The DEQ must apply the mining law to deny a permit. As a result, without an ongoing violation of the law, there isn’t a legal reason to deny a permit. In the case of operating without a permit, the corrective action is to apply for a permit. The mining act does not include operating in the past without a permit as grounds to dismiss a future applicant.

Burnette and other neighbors of the quarry recently took a major step in their concerns about the mining activities, filing a petition with the N.C. Office of Administrative Hearings.

The OAH, an independent, quasi-judicial agency presiding over administrative law, was created by the N.C. General Assembly in 1985 to hear appeals of decisions made by the state government. The OAH contested cases intend to provide impartial judgment when a citizen has a complaint with a state agency.

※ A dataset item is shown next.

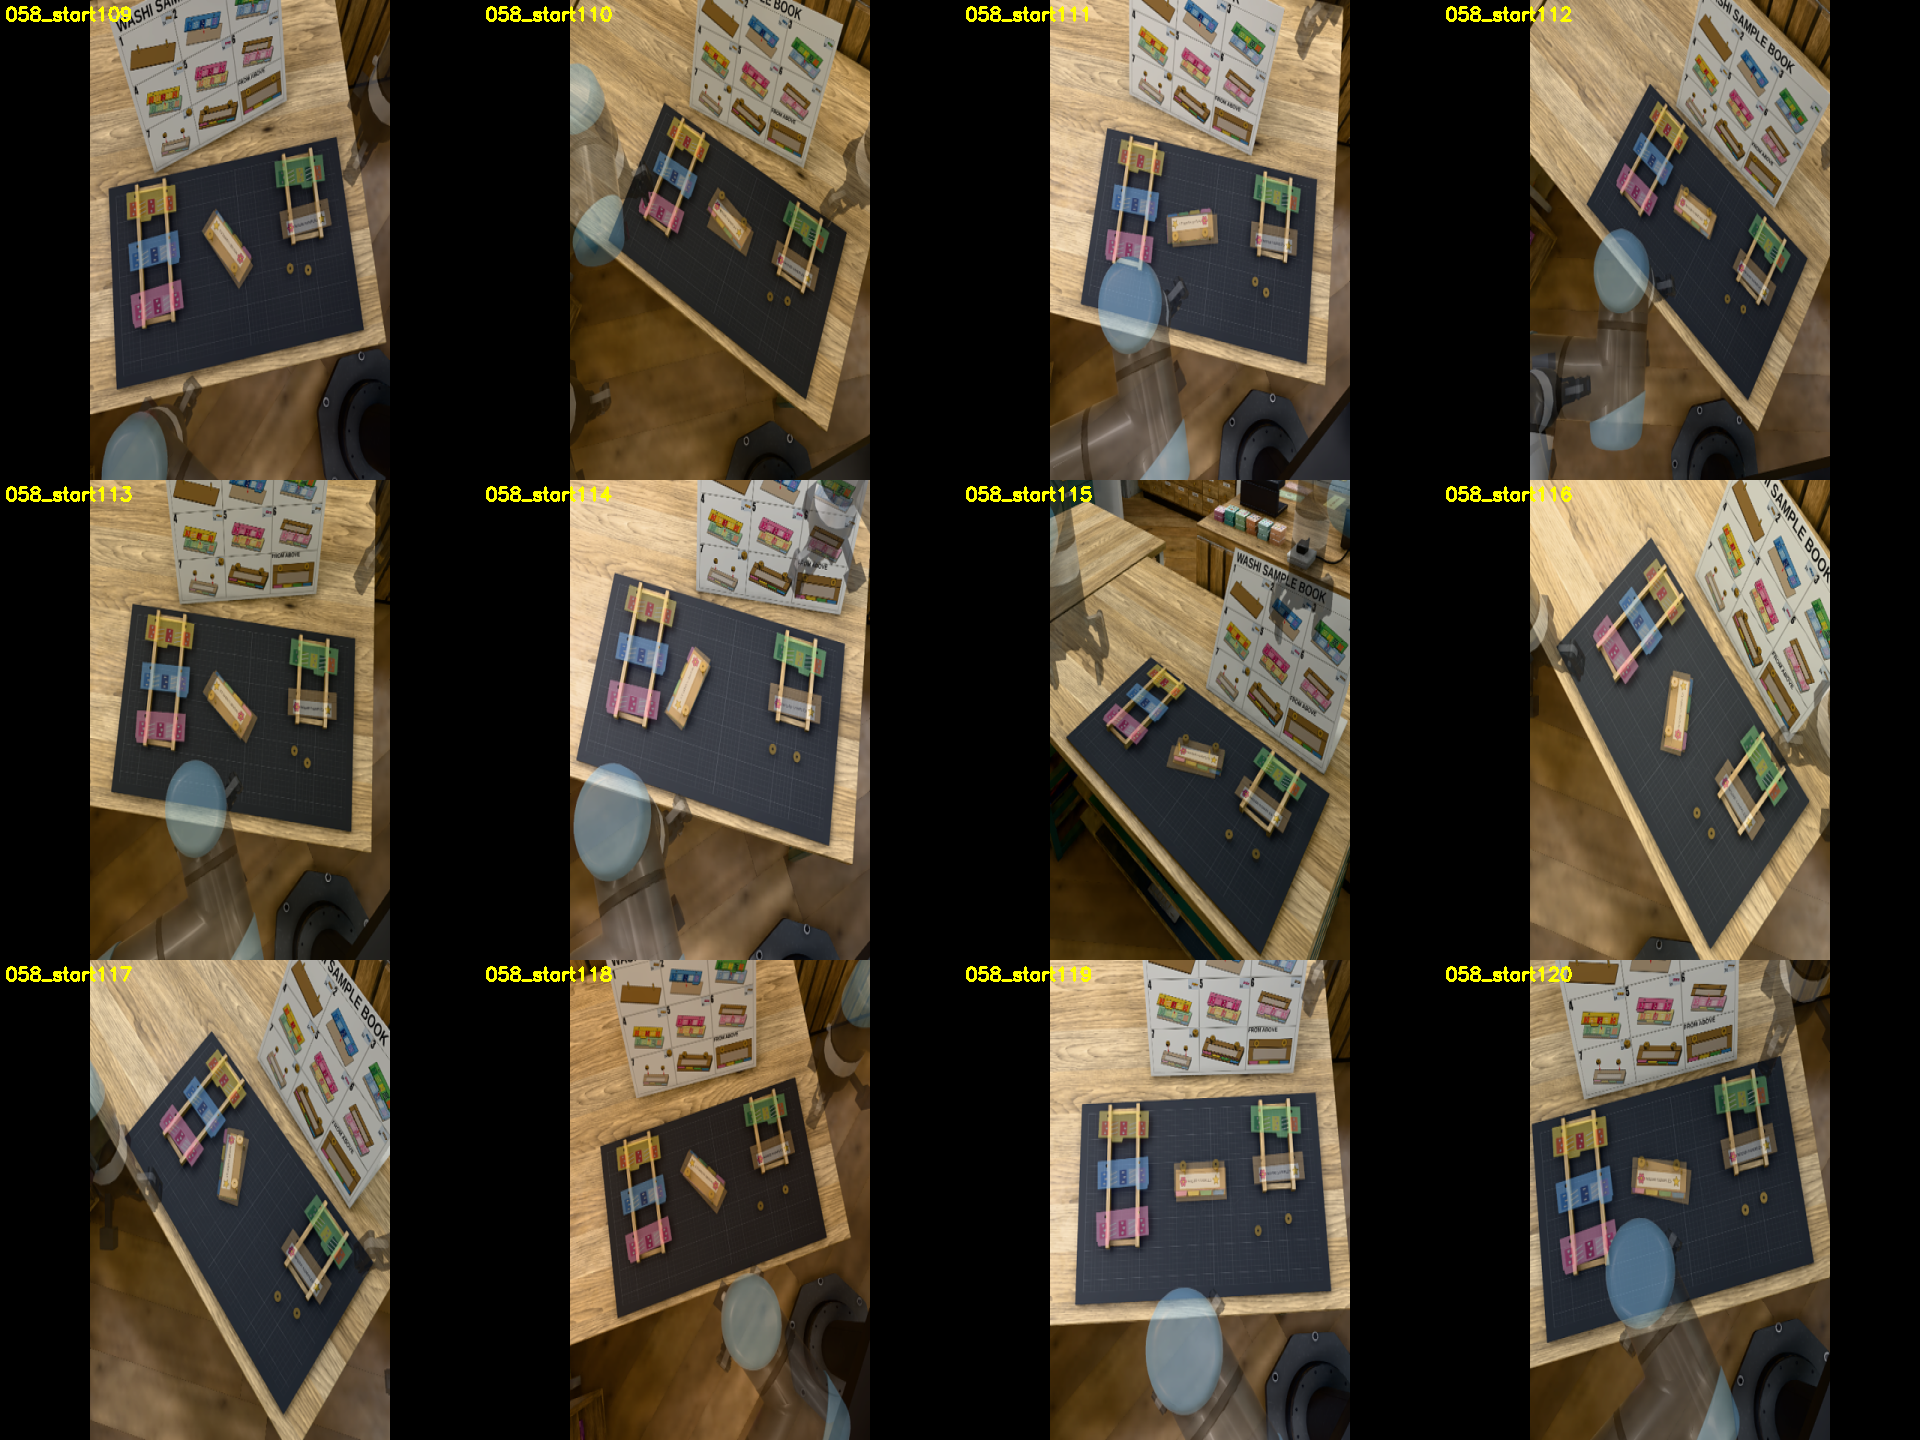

A hearing is set for April 4 at 9 a.m. in the Haywood County Justice Center. Burnette is among one of 12 individuals who filed a petition.

While Burnette’s primary concern is the threat to drinking water and groundwater, he is also troubled by the lack of transparency and indifference to the safety of the community from state regulators.

“Regardless of our protest letters, we didn’t get a public hearing. We were blown off by the [state regulators], and our concerns were trivialized. We only got updates when we specifically asked,” he said.

Burnette said the most pressing concern is water quality in addition to noise, dust and other inconveniences caused by a mine operating within view of their homes.

DEMLR did not comment since the case is pending.

The proposed mine, said Burnette, threatens a natural spring used by multiple families approximately 90 feet from the proposed mine property lines. The springs, he said, have been in use for more than 55 years in lieu of a public water supply, which is not available. 

“That raises a significant concern for us,” Burnette said.

According to family lore, Burnette’s grandfather purchased the land because of the presence of a “good bold spring.” The spring that likely captured his grandfather’s attention is actually three separate flows clustered together, each spilling from the ground via a rock ledge exposed in the side of the mountain cloaked by a dense canopy of rhododendron. The springs’ ample flow fills three reservoirs that distribute to a dozen homes. 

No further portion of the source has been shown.